Kyosti’s astonishment was as much physical as his blurted, “Mother bless us.” Lily felt him start, like a bolting animal glimpsing freedom; his hand touched her elbow, a delicate pressure, but one that seemed to claim something of her.
Bella looked not in the least disconcerted, merely thoughtful. Lily, once Kyosti’s touch brought her back from her initial shock at Heredes’s statement, realized that from her own conversation with Jenny, this could not be entirely unexpected.
“Then, my dear,” said La Belle Dame finally, “I must offer you my welcome, and give you the hospitality of the ship while you wait.”
“Are we waiting?” asked Lily.
“Of course, my child. Your father and I have some private business to discuss.”
“But will our ship wait?” Lily asked it more of Heredes than La Belle, but he merely stood as meek as a servant beside her.
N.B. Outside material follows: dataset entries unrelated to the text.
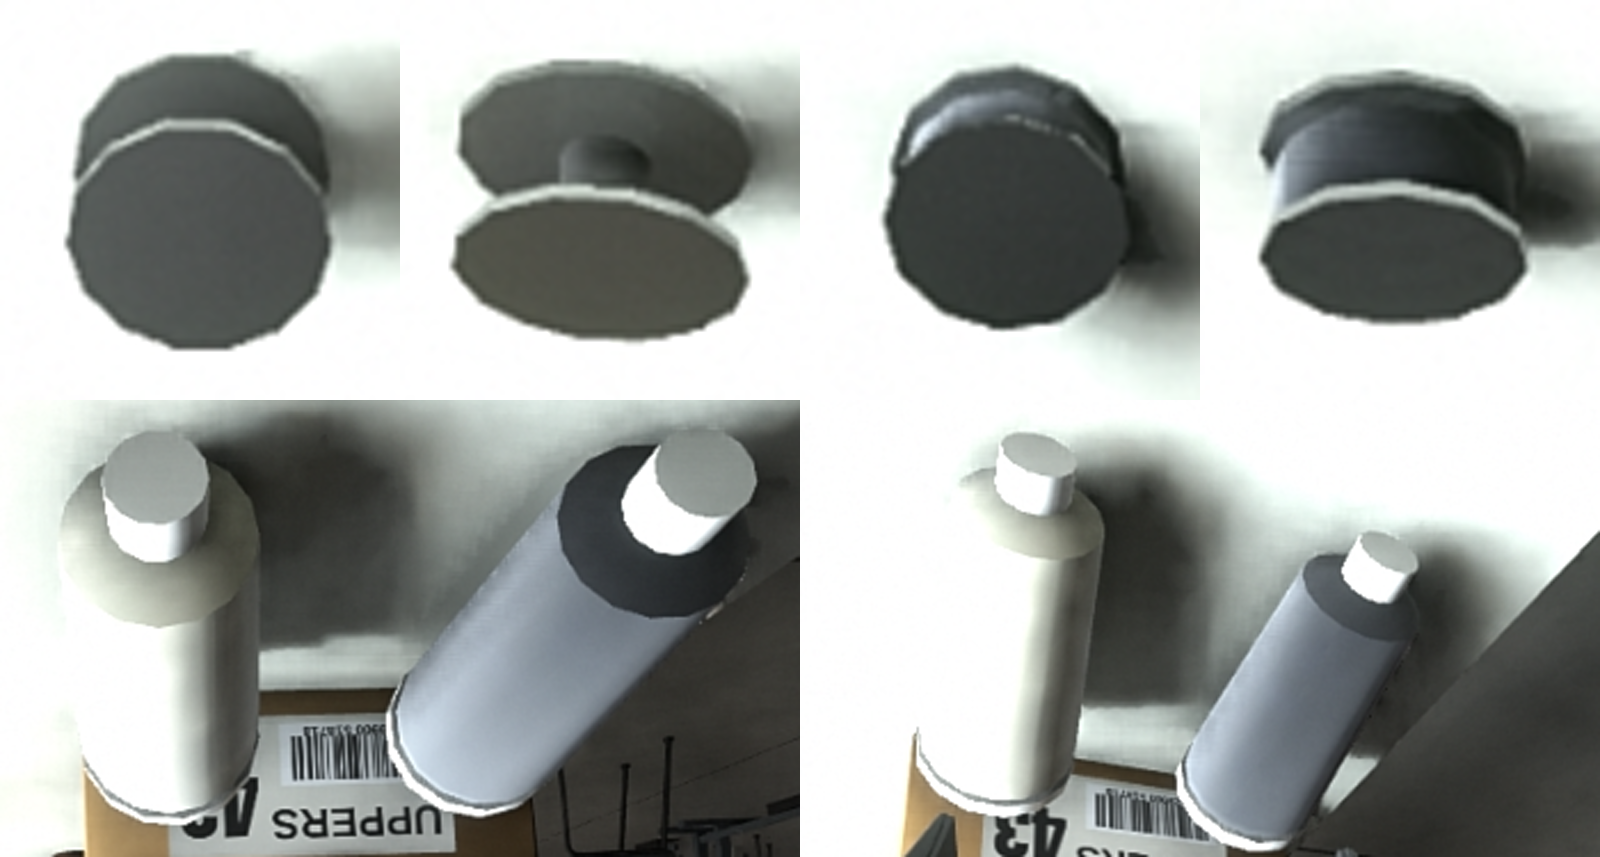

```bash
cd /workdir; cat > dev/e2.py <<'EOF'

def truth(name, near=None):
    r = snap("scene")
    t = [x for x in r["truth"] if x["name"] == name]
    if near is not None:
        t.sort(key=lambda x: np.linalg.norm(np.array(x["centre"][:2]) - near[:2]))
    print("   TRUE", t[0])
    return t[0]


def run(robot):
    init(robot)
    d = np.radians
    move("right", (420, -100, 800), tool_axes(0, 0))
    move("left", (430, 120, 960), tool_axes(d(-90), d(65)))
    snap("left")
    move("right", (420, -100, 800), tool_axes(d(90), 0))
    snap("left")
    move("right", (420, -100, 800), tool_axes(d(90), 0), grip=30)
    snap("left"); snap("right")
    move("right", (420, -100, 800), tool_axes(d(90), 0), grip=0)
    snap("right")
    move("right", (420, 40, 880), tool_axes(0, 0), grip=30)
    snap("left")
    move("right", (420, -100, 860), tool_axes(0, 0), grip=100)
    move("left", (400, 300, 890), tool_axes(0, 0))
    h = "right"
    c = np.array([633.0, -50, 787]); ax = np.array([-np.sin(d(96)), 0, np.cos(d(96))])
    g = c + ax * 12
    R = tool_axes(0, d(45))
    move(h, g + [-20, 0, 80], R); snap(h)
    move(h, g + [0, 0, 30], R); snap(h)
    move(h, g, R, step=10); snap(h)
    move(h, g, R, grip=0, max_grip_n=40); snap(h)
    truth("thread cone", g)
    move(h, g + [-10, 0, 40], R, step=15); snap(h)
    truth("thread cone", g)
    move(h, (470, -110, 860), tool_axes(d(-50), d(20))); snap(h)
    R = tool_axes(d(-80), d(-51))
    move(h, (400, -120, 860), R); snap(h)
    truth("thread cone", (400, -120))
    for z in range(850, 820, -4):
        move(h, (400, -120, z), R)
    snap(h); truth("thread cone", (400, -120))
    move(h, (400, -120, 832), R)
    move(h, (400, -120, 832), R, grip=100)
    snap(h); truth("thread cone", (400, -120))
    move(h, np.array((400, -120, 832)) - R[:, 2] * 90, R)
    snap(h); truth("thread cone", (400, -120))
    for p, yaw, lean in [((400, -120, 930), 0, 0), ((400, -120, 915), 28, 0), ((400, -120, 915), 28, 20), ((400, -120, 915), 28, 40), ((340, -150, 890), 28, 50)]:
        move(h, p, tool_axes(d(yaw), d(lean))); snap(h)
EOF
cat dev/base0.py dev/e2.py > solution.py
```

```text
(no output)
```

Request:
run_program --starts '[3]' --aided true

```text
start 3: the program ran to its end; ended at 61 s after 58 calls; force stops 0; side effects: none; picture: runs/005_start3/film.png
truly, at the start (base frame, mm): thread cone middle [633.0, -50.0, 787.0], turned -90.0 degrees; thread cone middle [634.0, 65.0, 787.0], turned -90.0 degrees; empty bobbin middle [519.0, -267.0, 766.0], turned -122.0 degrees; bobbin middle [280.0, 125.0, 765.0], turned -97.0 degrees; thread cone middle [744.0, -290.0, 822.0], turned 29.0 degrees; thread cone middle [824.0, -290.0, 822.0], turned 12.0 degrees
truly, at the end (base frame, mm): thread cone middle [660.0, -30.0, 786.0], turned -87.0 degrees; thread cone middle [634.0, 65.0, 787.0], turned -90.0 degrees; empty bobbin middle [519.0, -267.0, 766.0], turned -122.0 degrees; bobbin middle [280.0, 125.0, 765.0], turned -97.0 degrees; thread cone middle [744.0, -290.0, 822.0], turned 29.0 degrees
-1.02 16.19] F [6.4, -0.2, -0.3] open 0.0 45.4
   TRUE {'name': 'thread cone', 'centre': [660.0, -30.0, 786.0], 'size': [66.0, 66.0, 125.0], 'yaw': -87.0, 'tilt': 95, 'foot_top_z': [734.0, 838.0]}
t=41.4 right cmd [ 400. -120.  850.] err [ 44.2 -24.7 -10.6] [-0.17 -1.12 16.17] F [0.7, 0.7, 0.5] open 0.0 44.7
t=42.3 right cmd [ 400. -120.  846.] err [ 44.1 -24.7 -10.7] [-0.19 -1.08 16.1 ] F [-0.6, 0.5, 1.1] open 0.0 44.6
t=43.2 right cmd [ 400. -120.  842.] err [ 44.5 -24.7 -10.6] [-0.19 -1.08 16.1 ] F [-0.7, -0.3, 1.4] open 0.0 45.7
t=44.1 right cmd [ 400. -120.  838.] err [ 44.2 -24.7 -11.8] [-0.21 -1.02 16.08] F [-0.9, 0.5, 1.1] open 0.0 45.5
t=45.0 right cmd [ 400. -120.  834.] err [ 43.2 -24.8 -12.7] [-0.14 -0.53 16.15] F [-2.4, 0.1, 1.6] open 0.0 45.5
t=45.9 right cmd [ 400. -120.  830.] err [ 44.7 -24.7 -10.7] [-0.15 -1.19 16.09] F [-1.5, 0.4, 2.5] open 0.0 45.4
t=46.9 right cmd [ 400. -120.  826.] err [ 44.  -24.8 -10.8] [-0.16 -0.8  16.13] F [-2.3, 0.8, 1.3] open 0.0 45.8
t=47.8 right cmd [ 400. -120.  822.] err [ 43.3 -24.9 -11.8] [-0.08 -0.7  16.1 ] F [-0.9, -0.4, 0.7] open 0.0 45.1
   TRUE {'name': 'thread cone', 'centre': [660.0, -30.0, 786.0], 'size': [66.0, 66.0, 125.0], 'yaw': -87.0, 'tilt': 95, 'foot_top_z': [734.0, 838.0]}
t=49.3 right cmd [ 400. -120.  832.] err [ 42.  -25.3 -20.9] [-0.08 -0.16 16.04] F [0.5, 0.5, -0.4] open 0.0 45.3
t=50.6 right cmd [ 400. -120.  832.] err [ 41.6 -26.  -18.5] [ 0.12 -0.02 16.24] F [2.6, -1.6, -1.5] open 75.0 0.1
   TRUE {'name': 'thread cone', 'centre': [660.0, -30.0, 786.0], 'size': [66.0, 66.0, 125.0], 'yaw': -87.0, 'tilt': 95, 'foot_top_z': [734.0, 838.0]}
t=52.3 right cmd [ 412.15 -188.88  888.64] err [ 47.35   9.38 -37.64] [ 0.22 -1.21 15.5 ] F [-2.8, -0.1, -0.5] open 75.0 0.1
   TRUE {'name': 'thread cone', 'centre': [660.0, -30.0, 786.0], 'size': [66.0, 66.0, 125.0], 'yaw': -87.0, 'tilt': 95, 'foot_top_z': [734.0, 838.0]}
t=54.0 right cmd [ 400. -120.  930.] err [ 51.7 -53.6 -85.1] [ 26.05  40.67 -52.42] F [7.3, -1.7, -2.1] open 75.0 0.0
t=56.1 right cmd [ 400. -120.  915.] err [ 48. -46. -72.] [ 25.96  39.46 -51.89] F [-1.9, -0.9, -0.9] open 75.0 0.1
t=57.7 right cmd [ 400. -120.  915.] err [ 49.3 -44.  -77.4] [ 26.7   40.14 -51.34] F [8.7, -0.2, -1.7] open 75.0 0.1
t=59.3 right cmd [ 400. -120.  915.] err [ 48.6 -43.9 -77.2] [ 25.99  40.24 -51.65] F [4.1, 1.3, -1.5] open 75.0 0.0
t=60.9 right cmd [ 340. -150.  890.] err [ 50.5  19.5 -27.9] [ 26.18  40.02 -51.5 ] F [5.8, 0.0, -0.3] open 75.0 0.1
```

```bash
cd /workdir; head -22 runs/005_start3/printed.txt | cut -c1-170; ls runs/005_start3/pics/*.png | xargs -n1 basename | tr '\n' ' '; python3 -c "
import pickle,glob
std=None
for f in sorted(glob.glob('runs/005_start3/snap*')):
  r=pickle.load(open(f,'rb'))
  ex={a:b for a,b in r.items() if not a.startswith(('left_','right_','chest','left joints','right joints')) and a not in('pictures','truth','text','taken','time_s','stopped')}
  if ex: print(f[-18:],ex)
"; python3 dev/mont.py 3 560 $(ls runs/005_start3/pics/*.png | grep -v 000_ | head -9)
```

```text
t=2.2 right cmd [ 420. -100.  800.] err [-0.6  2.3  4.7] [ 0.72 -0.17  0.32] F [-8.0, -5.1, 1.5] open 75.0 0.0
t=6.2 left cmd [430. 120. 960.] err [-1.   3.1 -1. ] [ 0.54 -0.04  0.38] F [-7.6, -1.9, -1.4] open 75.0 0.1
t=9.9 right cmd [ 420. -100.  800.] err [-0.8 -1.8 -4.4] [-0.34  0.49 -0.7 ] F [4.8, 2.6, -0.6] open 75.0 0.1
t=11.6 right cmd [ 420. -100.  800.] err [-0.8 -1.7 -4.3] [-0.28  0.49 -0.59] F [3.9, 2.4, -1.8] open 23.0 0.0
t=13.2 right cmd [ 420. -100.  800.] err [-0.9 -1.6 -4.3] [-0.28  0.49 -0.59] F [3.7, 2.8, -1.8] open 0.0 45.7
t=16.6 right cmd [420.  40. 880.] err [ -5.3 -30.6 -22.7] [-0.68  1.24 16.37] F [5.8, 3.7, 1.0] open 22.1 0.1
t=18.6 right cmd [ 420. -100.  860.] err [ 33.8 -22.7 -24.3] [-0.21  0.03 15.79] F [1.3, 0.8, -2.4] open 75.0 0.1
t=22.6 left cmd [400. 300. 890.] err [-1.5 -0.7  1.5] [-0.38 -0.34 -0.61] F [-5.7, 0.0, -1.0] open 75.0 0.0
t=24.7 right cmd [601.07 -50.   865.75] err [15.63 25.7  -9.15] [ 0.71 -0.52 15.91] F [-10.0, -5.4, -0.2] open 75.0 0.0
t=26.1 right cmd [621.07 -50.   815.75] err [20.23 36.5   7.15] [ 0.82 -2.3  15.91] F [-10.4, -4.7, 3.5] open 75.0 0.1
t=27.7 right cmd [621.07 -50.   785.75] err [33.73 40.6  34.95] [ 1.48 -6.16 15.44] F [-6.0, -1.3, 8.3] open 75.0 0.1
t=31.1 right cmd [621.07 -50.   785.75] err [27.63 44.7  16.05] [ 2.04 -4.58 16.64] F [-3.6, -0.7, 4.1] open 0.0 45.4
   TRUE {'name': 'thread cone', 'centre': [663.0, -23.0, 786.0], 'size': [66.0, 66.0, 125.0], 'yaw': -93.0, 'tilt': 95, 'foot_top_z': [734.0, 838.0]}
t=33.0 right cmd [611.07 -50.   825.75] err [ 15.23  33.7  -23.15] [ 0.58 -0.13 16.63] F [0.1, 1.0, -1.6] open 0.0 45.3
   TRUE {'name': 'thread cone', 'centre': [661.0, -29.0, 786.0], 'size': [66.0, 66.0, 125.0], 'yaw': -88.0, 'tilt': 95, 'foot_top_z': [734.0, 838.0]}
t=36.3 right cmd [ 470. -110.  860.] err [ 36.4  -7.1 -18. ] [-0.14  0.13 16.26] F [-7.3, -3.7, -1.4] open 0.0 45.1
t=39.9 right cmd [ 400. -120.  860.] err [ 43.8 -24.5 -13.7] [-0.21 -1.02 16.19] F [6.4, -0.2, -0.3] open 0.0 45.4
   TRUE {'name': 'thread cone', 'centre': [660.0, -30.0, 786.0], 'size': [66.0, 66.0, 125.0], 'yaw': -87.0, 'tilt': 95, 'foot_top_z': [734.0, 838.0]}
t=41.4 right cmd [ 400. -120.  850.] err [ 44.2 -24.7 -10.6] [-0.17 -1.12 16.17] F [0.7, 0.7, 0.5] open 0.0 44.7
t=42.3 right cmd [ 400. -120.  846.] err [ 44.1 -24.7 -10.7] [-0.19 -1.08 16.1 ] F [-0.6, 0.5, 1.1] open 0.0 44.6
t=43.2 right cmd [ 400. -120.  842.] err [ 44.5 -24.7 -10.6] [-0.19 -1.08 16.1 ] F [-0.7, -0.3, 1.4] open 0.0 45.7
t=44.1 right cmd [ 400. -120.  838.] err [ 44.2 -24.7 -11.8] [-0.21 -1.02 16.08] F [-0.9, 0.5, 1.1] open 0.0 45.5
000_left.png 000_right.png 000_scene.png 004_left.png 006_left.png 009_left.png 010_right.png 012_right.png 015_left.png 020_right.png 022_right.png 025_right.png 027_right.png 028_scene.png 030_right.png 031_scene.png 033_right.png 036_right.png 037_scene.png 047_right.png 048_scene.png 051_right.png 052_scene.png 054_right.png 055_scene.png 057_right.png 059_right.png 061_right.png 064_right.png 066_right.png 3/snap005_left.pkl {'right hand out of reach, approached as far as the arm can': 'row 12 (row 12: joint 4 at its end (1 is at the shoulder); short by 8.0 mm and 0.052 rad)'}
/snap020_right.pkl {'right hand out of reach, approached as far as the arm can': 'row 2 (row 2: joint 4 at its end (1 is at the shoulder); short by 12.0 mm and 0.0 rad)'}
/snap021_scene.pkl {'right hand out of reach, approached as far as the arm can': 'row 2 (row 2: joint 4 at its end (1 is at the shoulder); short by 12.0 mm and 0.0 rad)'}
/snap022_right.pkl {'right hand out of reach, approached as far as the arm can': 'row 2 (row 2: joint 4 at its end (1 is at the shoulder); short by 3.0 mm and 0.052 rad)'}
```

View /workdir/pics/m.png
La Belle smiled, so ruthlessly cold a smile that Lily felt pity for those souls who found themselves opposed to her. “With our justly famous Sans Merci guns trained on them, I feel they will find that their patience extends indefinitely. Adam.” She beckoned with a single, imperious hand, and a man rose from one of the consoles and came to stand at the foot of the dais. He had La Belle’s blue-black, straight hair, but also, standing below Heredes, a dusky cast of skin and green eyes that reflected some trace of the older man. “Give your father your good wishes, and then offer your sister and the hawk some refreshment.”
He bowed, salute enough on this ship, and stepped up to give a stiff shake of the hand and a few inaudible words to Heredes. He retreated as Heredes put his arm out to take La Belle’s and the two of them walked as if on procession into the lift, the door sealing them off from the rest. The bridge crew turned with self-conscious busy-ness back to their tasks, leaving Adam alone to approach Lily and Kyosti. The four guards had vanished.